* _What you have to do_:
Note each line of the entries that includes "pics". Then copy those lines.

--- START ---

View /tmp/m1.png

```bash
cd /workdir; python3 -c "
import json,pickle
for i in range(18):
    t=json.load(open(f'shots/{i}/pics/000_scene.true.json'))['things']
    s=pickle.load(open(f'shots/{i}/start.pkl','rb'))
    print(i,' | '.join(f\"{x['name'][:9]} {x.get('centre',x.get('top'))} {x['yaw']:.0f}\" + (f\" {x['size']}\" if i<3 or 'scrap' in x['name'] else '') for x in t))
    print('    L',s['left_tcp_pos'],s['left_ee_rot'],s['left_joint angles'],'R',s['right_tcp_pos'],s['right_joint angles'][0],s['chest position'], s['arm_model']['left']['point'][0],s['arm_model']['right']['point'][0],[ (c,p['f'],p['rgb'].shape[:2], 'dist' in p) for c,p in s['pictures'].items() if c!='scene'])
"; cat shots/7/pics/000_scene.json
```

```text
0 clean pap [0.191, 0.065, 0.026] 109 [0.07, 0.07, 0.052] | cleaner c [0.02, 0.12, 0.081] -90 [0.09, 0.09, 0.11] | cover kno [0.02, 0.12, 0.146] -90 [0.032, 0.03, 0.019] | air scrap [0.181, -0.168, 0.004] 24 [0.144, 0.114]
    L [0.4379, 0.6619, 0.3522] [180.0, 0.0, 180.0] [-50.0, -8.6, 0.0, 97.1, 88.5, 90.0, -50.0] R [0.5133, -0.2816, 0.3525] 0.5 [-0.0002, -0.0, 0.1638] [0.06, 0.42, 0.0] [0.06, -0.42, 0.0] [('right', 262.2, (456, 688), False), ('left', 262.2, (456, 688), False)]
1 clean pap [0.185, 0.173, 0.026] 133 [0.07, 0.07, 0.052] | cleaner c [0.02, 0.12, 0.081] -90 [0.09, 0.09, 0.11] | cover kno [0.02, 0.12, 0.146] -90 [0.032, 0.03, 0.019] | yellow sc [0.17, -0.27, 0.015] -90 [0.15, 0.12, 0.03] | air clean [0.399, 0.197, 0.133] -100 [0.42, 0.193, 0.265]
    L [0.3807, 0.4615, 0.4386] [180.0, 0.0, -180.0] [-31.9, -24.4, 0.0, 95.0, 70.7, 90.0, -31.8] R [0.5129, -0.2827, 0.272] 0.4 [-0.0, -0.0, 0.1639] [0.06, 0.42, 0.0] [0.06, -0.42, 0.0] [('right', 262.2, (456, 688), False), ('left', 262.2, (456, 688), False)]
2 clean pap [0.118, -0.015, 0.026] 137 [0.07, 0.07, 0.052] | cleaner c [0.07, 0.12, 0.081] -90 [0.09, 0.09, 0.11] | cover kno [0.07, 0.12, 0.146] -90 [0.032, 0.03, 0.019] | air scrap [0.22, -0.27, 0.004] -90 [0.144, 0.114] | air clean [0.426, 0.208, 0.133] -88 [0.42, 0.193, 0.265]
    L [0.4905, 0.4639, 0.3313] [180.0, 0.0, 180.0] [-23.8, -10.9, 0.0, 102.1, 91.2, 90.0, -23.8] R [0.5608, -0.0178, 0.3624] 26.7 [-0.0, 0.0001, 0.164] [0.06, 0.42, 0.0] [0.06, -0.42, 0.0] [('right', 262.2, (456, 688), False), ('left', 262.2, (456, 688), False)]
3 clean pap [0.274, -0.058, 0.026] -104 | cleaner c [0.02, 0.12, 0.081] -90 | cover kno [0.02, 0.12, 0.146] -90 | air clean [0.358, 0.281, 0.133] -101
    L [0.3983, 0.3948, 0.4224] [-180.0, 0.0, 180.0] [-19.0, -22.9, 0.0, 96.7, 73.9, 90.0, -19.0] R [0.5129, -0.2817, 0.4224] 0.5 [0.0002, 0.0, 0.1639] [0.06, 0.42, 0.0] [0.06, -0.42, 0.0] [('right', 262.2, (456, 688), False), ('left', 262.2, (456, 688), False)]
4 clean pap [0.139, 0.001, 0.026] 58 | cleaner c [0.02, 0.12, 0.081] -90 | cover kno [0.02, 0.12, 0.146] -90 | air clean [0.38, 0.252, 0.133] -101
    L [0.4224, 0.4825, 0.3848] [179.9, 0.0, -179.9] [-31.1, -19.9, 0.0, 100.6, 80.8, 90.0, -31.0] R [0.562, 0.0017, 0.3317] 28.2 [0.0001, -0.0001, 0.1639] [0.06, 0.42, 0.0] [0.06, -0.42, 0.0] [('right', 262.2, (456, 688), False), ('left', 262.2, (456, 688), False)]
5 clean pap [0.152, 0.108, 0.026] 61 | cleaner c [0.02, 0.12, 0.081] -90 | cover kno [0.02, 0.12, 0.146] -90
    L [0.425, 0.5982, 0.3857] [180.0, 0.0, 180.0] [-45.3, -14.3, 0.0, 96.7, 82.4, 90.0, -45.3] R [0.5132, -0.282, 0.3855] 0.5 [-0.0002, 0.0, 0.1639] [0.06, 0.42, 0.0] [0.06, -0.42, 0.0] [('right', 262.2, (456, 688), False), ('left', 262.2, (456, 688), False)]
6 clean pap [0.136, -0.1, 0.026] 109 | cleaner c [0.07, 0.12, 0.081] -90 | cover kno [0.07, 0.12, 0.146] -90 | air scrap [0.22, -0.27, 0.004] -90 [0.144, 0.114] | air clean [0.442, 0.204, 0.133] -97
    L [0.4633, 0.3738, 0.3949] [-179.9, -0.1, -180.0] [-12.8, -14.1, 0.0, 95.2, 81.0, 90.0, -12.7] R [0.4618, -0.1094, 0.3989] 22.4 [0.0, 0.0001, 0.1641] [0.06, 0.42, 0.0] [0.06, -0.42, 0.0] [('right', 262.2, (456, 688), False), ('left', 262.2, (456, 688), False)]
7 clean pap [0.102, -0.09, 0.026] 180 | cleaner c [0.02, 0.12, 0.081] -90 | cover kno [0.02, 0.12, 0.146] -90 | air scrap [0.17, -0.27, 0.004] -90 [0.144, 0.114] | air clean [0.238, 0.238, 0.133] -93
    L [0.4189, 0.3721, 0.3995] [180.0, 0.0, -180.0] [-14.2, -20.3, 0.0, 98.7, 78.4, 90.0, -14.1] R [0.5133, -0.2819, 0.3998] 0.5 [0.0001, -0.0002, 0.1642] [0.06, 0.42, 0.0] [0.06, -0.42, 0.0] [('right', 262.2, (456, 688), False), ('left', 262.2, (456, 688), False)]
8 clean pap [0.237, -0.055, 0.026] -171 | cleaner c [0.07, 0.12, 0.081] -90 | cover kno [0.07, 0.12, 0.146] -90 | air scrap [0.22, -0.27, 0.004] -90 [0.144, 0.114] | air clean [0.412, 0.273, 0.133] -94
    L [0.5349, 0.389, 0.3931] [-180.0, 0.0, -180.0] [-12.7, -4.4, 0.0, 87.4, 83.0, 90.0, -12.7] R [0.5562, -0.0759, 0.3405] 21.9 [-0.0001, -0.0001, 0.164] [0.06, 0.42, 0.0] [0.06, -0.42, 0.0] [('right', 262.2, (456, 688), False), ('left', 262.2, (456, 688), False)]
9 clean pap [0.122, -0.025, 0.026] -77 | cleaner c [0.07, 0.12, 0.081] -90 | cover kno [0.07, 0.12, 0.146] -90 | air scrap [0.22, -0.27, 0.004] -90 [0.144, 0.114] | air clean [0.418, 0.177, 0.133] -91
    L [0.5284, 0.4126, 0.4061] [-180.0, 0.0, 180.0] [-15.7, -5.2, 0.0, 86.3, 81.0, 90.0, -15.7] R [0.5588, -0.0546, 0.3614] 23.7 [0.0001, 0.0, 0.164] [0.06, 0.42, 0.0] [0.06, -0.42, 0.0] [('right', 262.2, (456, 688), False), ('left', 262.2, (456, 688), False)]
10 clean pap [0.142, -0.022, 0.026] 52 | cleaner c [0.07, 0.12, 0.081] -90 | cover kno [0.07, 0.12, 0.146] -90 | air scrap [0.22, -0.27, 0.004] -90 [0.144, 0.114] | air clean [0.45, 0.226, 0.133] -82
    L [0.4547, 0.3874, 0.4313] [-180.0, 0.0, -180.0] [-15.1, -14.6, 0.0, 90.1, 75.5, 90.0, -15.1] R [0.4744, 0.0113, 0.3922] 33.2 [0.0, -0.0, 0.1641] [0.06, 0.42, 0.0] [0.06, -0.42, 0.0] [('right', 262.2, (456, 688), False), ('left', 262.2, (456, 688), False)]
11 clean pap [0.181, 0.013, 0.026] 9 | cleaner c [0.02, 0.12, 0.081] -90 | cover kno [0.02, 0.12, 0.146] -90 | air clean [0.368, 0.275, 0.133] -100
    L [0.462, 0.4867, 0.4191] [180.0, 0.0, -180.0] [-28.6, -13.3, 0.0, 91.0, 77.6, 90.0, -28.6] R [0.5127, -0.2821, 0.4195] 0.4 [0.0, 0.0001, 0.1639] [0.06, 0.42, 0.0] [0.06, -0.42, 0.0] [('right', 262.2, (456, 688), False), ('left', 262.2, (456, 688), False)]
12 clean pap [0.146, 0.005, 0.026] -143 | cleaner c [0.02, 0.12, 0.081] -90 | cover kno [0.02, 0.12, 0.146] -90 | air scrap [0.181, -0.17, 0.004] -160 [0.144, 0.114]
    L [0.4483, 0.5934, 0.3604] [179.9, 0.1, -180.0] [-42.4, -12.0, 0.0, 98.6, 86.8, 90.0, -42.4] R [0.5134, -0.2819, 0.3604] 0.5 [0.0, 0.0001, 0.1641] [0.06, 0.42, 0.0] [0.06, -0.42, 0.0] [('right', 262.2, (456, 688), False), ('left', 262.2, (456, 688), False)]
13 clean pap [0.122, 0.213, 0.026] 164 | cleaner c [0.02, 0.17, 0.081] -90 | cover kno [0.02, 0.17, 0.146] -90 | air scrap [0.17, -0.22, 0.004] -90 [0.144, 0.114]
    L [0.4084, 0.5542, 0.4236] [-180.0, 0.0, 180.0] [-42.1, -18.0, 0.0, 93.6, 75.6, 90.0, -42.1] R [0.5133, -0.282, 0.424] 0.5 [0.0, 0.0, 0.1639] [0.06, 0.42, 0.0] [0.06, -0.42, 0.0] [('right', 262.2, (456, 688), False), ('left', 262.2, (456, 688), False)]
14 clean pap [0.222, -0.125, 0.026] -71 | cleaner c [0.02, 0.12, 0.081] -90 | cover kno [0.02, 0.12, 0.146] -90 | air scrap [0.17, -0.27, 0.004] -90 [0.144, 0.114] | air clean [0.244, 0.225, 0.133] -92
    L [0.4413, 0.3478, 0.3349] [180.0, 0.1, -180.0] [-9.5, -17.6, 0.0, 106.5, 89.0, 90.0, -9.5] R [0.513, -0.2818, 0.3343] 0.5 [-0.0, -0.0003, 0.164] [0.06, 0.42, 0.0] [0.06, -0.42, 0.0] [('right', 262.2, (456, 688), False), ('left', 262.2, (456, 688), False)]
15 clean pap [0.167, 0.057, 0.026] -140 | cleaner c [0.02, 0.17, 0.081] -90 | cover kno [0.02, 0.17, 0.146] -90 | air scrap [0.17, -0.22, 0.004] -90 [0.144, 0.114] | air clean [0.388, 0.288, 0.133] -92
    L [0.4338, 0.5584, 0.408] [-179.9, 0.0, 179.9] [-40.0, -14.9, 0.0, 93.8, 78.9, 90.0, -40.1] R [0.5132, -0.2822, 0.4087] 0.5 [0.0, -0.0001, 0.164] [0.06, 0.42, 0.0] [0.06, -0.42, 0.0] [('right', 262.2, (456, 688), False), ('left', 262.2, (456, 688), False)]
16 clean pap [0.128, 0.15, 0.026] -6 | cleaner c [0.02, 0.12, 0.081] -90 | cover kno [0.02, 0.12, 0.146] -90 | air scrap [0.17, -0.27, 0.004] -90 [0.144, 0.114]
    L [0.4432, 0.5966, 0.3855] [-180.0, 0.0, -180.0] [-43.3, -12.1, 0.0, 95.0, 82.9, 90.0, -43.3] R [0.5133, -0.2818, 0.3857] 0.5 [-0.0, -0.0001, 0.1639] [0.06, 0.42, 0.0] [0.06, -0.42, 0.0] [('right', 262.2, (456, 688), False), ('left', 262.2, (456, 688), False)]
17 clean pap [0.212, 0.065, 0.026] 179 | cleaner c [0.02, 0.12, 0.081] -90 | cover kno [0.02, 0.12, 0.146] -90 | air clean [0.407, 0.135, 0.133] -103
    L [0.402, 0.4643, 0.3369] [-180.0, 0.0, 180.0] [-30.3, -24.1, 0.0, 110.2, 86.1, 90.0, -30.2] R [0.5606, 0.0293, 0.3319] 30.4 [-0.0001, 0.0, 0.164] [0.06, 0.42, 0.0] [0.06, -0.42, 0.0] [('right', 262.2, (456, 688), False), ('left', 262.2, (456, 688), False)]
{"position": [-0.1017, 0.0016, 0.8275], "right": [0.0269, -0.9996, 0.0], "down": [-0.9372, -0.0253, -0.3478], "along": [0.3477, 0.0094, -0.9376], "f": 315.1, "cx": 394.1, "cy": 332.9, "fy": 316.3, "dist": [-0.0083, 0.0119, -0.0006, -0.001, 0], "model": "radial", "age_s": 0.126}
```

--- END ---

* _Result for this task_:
    t=json.load(open(f'shots/{i}/pics/000_scene.true.json'))['things']
"; cat shots/7/pics/000_scene.json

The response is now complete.